L’évangile de Jean a été écrit vers l’an 100, c’est à dire 30 ans après la destruction du Temple. A cette époque Jérusalem est une ville interdite aux juifs qui sont chassés de la Palestine. Et le Temple n’est qu’un tas de ruines. Plus de prêtres ni de scribes, plus de pèlerins ni de vendeurs. Saint Jean est très âgé et il revoit la scène que nous venons d’entendre avec les yeux de ses 20 ans, et l’expérience du dernier témoin peut-être qui a vu le Christ vivant au matin de Pâques. C’est à la lumière de la résurrection qu’il a compris le sens de la parole de Jésus : “Détruisez ce temple et en 3 jours je le relèverai”. Jésus parlait du sanctuaire de son corps. C’est le cœur de cette page d’évangile. C’est son corps, ce corps qui sera crucifié et ressuscité, qui est le nouveau temple. Ainsi, le lieu de la Présence de Dieu, n’est plus un édifice, c’est Quelqu’un ! Toute la liturgie chrétienne se déroule autour de cette mystique du Corps du Christ.

Il y a déjà très longtemps qu’Israël a reçu de Moïse les dix commandements, une sorte de consensus pour vivre ensemble en peuple : on respecte les autres et leurs biens et on respecte celui qui a inspiré ces paroles de sagesse. Pour vivre ces commandements, Israël a possédé une terre, un roi, un système politique comme les peuples des alentours. Et puis il a pensé qu’il convenait de bâtir un lieu de rendez-vous, considéré comme la Maison de Dieu, le lieu de l’Alliance, le Temple. Mais Dieu a mal accepté cette proposition. Dieu ne peut être lié à un lieu où il n’y a pas de vie. On ne peut pas assigner Dieu à résidence, même pas à résidence sacrée. Israël a mis beaucoup de temps à comprendre ça. Le Temple de Jérusalem construit par Salomon au dixième siècle avant Jésus Christ sera détruit et reconstruit plusieurs fois pour être enfin réduit à l’état actuel. Des fastes anciens, il ne reste qu’un mur de soutènement, le mur des lamentations. C’est le drame de tout un peuple que Jésus a prédit et pleuré. Le Temple ne sera plus jamais comme l’avaient rêvé les rois d’Israël. Et c’est dans cet état de dépouillement, devant un mur, la tête en plein air, qu’aujourd’hui les enfants d’Israël viennent trouver et adorer la présence de Dieu .

L’épisode musclé du Temple va permettre à Jésus de nous faire progresser dans la rencontre Dieu-homme. Le véritable lieu de la rencontre n’est pas une église de pierres. Les prophètes nous y avaient déjà préparés : le lieu de la rencontre c’est le cœur de l’homme.
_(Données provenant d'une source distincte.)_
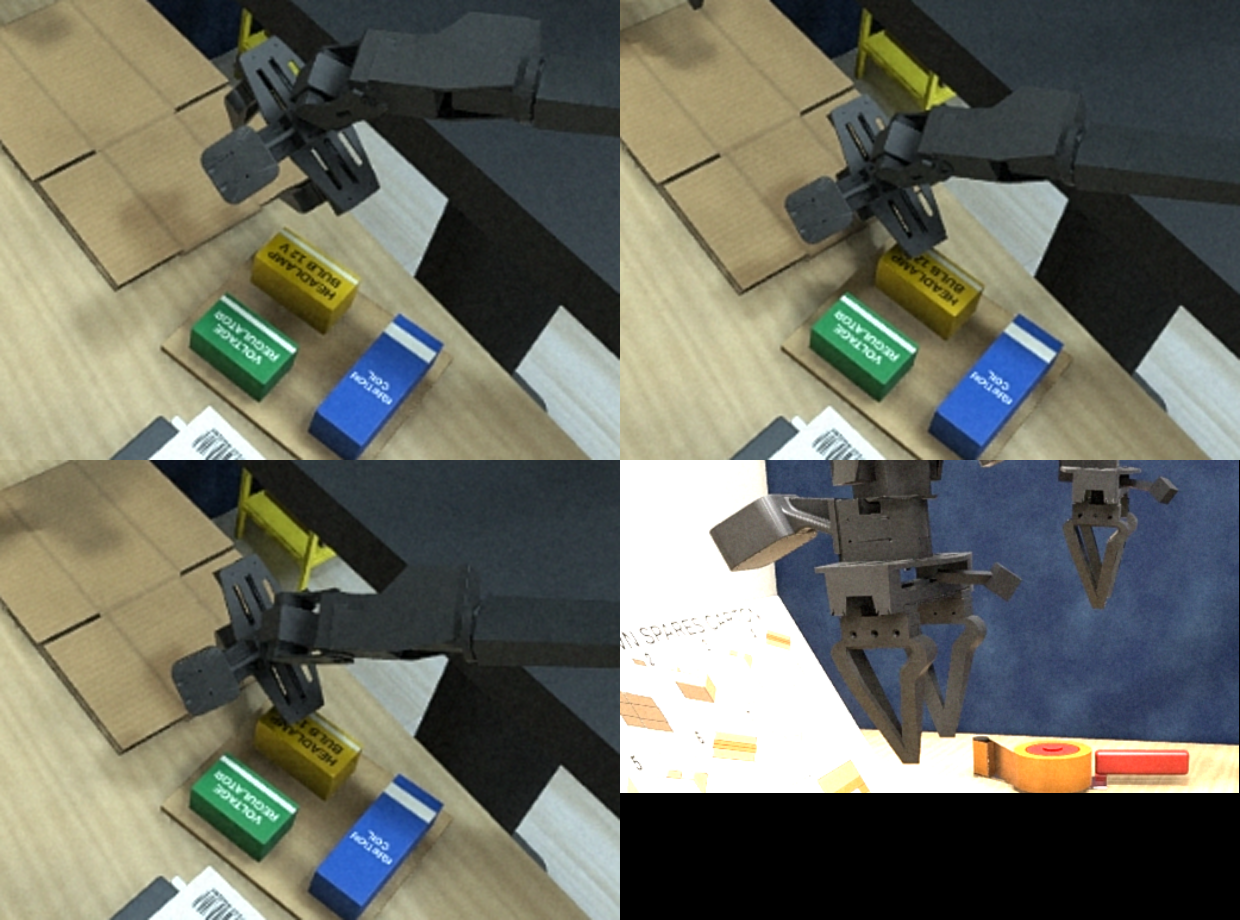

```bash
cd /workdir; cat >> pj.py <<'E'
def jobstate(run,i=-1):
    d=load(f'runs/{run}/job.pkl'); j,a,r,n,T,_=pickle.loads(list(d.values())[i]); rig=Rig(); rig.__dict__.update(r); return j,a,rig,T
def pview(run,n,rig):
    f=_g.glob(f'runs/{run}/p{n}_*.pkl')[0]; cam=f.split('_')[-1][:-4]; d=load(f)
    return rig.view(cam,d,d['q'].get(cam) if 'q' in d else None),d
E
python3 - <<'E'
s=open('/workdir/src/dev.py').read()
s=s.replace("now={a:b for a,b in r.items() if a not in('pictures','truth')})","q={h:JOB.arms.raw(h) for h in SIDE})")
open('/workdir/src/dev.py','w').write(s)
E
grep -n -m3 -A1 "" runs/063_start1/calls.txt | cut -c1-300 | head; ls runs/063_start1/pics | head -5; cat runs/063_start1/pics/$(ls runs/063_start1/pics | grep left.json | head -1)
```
Même si ce cœur doit être sans cesse purifié car tout ce qui peut l’habiter n’est pas toujours très beau ! C’est pour ça que nous disons de Jésus qu’il est le seul médiateur entre son Père et nous, parce qu’en lui l’amour est pur, et parce que le mal ne peut l’anéantir, sa résurrection en est le signe. Mais parce qu’il nous a donné son Esprit, voici que nous aussi devenons des temples de Dieu : “vos corps sont les Temples du Saint-Esprit,” dit Saint Paul.

Pour le chrétien, plus de barrière entre le profane et le sacré. Le seul lieu sacré c’est l’homme-fils de Dieu, le seul culte véritable est celui d’une vie vécue dans l’Esprit de Jésus, c’est à dire l’amour de Dieu et du prochain, aussi bien dans le quotidien que dans les engagements les plus risqués, sur nos chemins de joie comme sur nos chemins de croix. Et quand notre corps sera détruit nous avons foi que Dieu– comme il l’a fait pour Jésus – le relèvera dans la gloire. Aimer Dieu et le prochain sont les seuls commandements positifs : AIMER. Tout le reste est négatif. Autrement dit, on sait en détails ce qu’il ne faut pas faire. Ce qu’il faut faire, c’est aimer. Pas de détails, tout est à inventer.